De sola la provincia de Castilla murieron en Calvi en el espacio de cinco meses 16 jesuitas. Por lo que respecta a la provincia de Andalucía, desde el desembarco en Calvi hasta septiembre de 1768 en que fueron de nuevo expulsados, esta vez de Córcega por los franceses -al pasar esta isla a formar parte del reino de Francia- fallecieron en Córcega 25 jesuitas (sacerdotes 14, y coadjutores 11). En el mismo período de tiempo, sólo de la provincia de Andalucía, hubo 84 secularizaciones (42 sacerdotes, 11 estudiantes y 31 coadjutores)27.

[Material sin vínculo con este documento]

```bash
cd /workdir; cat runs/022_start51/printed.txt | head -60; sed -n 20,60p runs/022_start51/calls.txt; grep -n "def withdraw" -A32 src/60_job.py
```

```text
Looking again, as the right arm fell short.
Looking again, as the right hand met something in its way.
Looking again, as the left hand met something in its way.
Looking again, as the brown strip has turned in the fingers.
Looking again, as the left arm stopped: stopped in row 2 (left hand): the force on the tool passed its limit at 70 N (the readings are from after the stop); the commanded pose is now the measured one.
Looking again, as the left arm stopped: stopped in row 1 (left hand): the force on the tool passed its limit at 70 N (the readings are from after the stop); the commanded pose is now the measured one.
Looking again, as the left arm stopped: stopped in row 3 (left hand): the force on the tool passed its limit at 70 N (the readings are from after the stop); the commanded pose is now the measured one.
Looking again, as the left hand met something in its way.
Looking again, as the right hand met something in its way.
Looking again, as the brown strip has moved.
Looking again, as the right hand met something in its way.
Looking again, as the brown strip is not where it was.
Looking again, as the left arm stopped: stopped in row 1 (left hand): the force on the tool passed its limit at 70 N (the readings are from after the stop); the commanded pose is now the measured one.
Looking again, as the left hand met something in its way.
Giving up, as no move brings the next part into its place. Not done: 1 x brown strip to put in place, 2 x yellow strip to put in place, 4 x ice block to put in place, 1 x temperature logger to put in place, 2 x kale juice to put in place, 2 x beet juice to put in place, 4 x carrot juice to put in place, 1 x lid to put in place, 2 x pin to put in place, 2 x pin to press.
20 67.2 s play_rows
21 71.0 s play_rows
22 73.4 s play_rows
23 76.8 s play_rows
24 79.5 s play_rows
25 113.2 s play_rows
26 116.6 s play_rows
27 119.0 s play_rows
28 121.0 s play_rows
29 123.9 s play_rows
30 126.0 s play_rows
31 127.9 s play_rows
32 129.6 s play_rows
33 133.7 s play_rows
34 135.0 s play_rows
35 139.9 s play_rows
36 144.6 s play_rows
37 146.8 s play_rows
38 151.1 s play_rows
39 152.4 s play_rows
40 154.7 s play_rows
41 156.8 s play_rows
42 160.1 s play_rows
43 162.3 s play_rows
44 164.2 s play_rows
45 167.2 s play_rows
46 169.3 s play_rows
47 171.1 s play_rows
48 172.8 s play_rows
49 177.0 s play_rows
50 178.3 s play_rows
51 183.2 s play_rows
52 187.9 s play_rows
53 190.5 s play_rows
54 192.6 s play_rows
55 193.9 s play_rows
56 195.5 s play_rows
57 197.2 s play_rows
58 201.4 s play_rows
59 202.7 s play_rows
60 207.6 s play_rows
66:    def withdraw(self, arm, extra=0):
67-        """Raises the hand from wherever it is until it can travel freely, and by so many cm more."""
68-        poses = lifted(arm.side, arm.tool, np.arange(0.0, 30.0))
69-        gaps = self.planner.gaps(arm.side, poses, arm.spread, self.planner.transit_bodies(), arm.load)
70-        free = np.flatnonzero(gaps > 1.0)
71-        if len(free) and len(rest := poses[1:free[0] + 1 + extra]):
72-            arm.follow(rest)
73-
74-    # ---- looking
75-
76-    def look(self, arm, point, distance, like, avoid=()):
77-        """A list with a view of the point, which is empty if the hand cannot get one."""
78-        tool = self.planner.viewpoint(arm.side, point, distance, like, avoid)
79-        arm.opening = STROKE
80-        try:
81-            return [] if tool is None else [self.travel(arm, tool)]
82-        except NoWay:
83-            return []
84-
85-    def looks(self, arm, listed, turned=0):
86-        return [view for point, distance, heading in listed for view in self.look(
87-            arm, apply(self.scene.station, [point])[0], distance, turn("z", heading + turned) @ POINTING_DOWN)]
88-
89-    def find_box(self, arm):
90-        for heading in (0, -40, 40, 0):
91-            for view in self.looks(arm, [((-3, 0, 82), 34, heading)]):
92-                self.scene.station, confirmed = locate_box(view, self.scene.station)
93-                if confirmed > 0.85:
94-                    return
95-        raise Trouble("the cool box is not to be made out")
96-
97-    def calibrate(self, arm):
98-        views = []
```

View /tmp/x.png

De Ajaccio se conserva una curiosísima descripción, del andaluz P. Marcos Cano -quien se secularizaría un año después, el 29 de octubre de 1768- de la ciudad y de sus habitantes que rezuma no se sabe si realismo o misoginia, pues la visión que nos da de las mujeres no puede ser más acerada y al mismo tiempo rica en detalles sobre su forma de ser y vestir28:

Tendrá poco más de 700 vecinos; está cerrada de murallas fuertes, con un Burgo fuera de ellas. Está situada al pie de un collado con bastante amenidad; mira al medio día y desde el mar presenta una vista agradable. En una punta que sale al mar tiene una ciudadela muy fuerte rodeada de un foso de agua del mismo mar. Los edificios todos altos, con tres y cuatro viviendas; la fábrica nada primorosa, muchas ventanas y ninguna reja; parece ser el hierro género aquí prohibido; casi todas las casas son tiendas y parece preciso se vendan unos a otros los tenderos para que haya quien compre.

Los mercaderes a los sastres, estos a los zapateros, y estos a los carpinteros y así a los demás.

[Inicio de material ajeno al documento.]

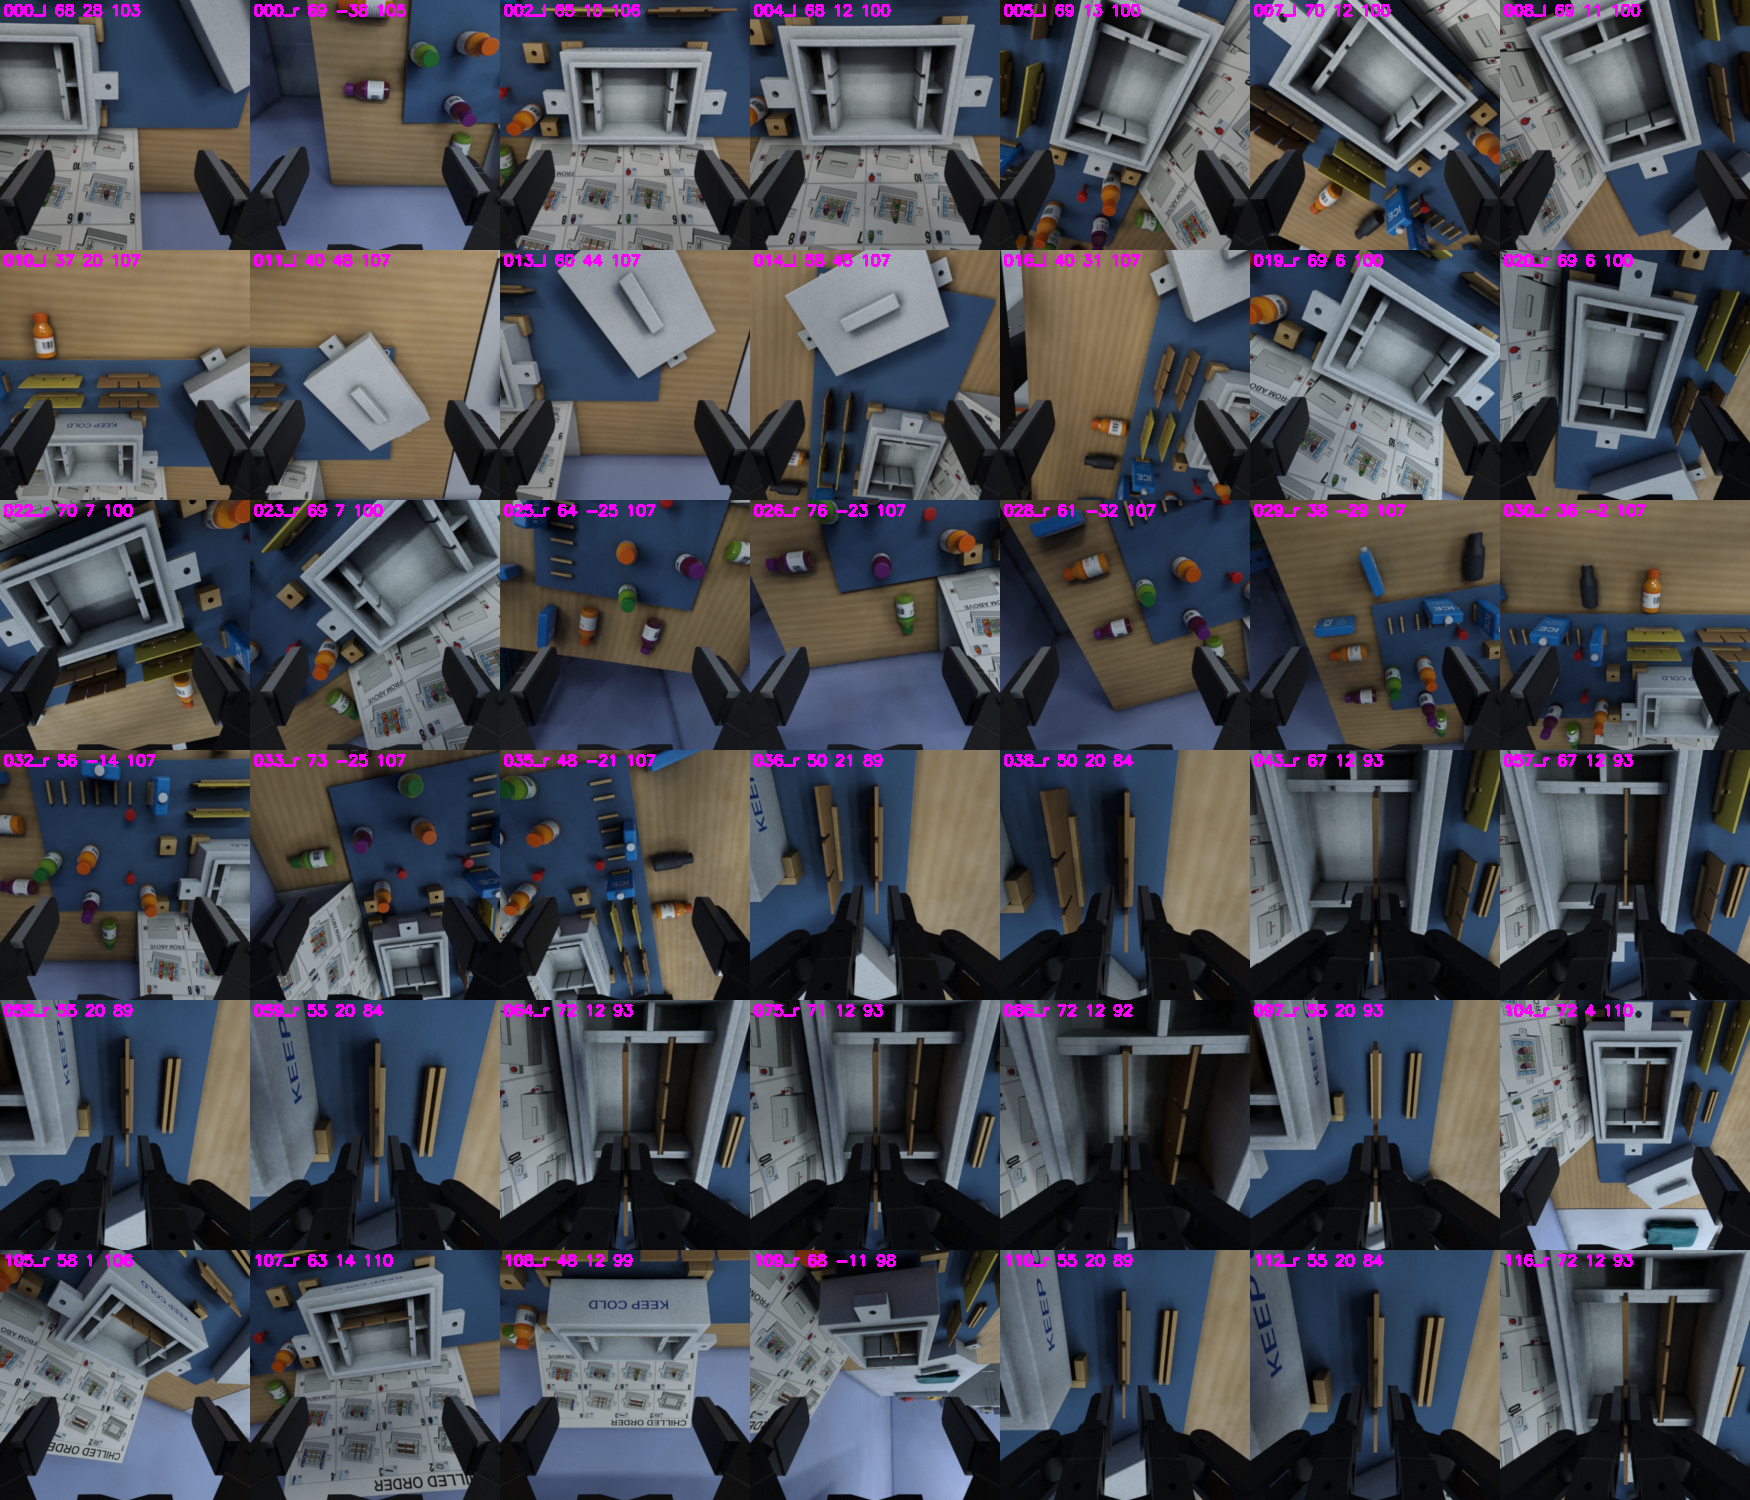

Tiene una catedral de fábrica moderada y de poca extensión. Su obispo por las guerras de Paoli se ha puesto en seguridad en Génova. Los canónigos tendrán hasta 100 pesos de renta al año, de modo que los jesuitas que allí han llegado pueden ser otros tantos canónigos y racioneros los coadjutores29. Hay conventos de San Francisco y de Capuchinos y Colegio de la Compañía; todos de fábrica reducida y en corta comunidad. Una Iglesia con sus sacerdotes para los griegos que componen parte del vecindario.

En este, los hombres mantienen aún las propiedades que en ellos notó Séneca, quien también tuvo la desgracia de ser desterrado a esta isla. Prima le vleisci; secunda vivere raptu; tertia mentiri; cuarta non colere Divo. Son vengativos y de esto hacen pública profesión. El que ha recibido alguna injuria no se quita la barba hasta haberla vengado. El hurto es arte liberal, que todos aprenden, conjugan a rapus rapis hasta por el infinitivo. Es consiguiente el engaño, de que pocos se libran, principalmente los forasteros; ya se infieren cuales serán sus costumbres; son ociosos, sólo se ocupan en cazar y el demás trabajo lo dejan a las mujeres.

El común de estas no es fácil pintarlas ni darlas a conocer; sólo tendrá la fortuna de conocerlas el que tuviera la desgracia de condenarse. En viendo los diablos en el infierno las verán tan retratadas al vivo que les parecerán ellas mismas; son feísimas, porquísimas, asquerosísimas, furiosísimas y de estos superlativos admiten todos los posibles. Al desembarcarse los jesuitas había en el muelle una multitud innumerable de ellas, descalzas de pie y piernas, retratos perfectos de la indecencia, se arrojaron furiosas a las barcas a apoderarse de los muebles para conducirlos, se dieron sus puñadas unas a otras por llegar primero, qual cargaba con una cama, qual con un baúl con tanto desembarazo y pujanza como el montañés más forzudo; parecíales a los jesuitas que eran despojos; pero al pagarles el porte fue la confusión; ellas gritaban con un desentono furioso; ellos no las entendían y fue la mayor parte el trabajo de aquel día el pagarlas a su gusto; de aquí se puede venir en conocimiento de lo demás.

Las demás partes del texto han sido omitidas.